Why Big Tech is destroying millions of storage devices that it could reuse
The chief operating officer of Techbuyer, an IT asset disposal company in Harrogate, stood in a large windowless room of a data center in London.
surrounded by thousands of used hard drives belonging to a credit card company. Knowing that he could erase the discs and resell them, he offered a six-figure sum for all the devices.
The answer was no.
“I came out and thought, ‘This is absolutely crazy,'” Payne says. “They couldn’t let the discs leave the building – despite the fact that we could wipe them on the spot and then sell them to a new customer who could use them for years. . . It was a real mess. »
Payne had first-hand experience of the ubiquitous industry practice of shredding data storage devices.
Every day, when you send emails, update a Google document or take a photo, the data generated is not stored in a “cloud” as the metaphor suggests.
The servers contain several data storage devices, each about the size of a magnetic tape. They are located in the world’s 23,000 data centers
Companies such as Amazon and Microsoft
as well as banks, police departments and ministries, destroy millions of data storage devices every year, the Financial Times has learned thanks to interviews with more than 30 people who work in and around the dismantling industry and via dozens of freedom of information requests.
And this is despite a growing chorus of industry insiders who say that there is another better option for safely disposing of data: using computer software to securely erase devices before selling them on the secondary market.
“From a data security point of view, you don’t need to shred,” says Felice Alfieri, a European Commission official who co-authored a report on how to make data centers more sustainable and who promotes the “deletion of data” rather than the destruction of devices.
The problem of trust
At the root of the reluctance to move away from shredding is the fear that the data could leak, triggering fury from customers and huge fines from regulators.

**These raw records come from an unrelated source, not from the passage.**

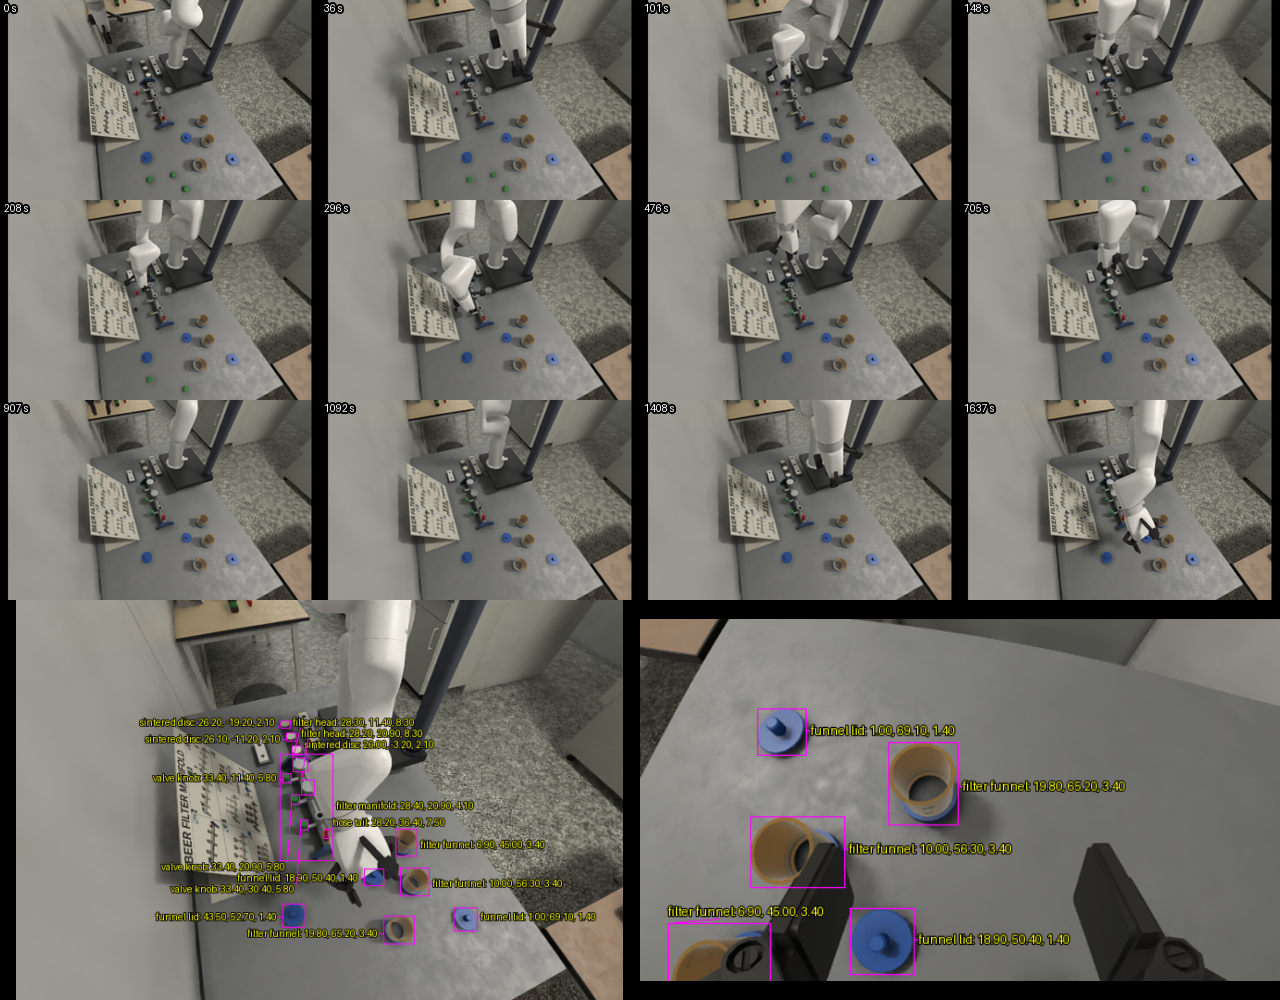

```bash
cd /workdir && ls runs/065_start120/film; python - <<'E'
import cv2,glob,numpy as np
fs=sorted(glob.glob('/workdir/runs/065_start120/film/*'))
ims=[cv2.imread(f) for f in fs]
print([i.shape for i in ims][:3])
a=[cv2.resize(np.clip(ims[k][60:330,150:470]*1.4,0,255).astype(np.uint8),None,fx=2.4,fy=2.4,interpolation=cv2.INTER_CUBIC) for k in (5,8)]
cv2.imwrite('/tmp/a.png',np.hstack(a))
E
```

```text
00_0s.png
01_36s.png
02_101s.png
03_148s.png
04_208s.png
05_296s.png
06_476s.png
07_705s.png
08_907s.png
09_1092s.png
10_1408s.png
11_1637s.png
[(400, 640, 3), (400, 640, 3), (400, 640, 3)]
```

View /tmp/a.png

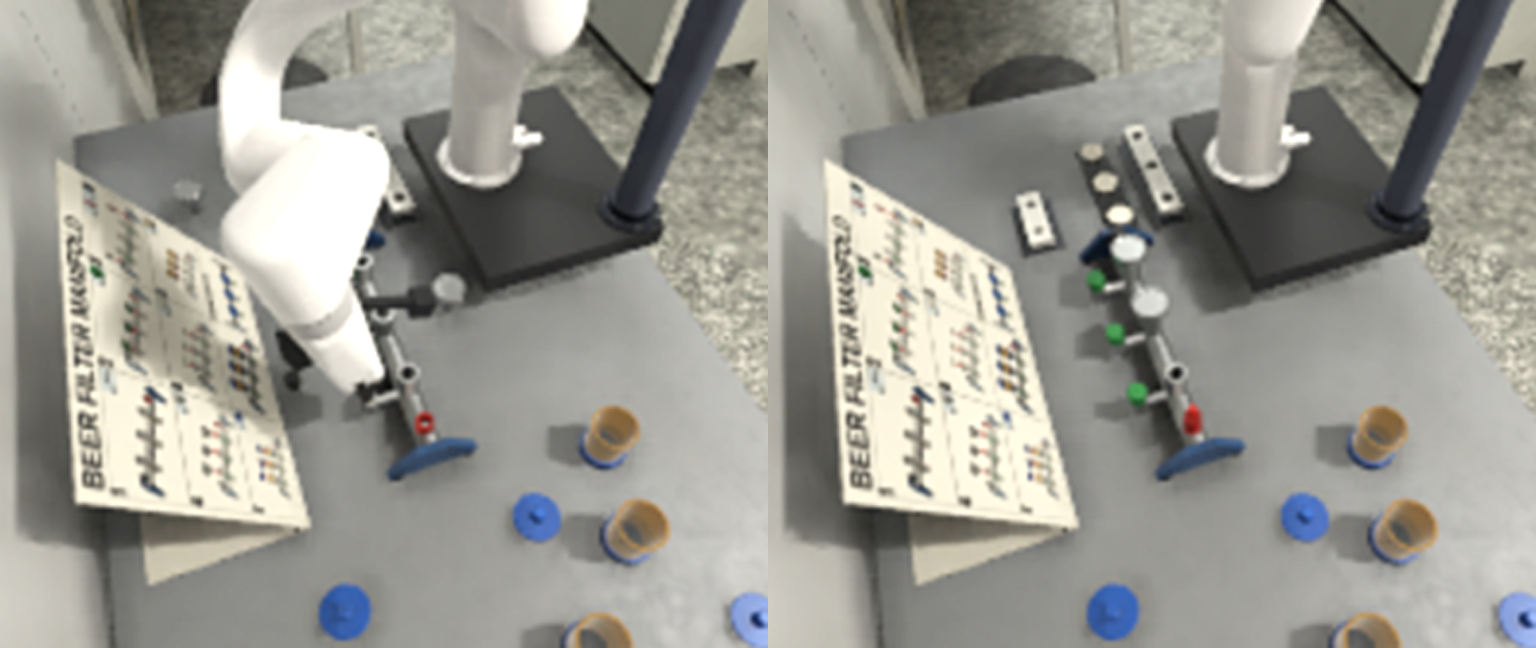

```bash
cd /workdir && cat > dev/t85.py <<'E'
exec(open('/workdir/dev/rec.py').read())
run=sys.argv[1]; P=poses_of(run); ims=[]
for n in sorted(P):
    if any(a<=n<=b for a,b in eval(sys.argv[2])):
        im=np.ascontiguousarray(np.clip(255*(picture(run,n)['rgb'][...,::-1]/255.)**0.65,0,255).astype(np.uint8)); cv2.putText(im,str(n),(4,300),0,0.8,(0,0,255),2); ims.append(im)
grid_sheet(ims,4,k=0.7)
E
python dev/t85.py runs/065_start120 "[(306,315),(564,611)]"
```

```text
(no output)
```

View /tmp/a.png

That was on top of a $60 million fine in 2020 and a $60 million class-action settlement reached earlier this year.
the bank now requires that each of its data storage devices be destroyed – the vast majority on site. This approach is widespread.
An Amazon Web Services employee, who spoke on condition of anonymity, explained that the company destroys each data storage device once it is deemed obsolete, usually after three to five years of use: “If we let a [piece of data] pass, we lose the trust of our customers. Amazon declined to comment.
Microsoft says it is on track to build 50 to 100 new data centers every year
The UK Department for Education the Department for Work and Pensions.
Police Scotland and the Police Service of Northern Ireland told the FT that they are destroying all data storage devices that have been decommissioned.
The Northern Ireland force claims to have shredded 30,000 pieces of equipment, including servers and hard drives, over the past two years.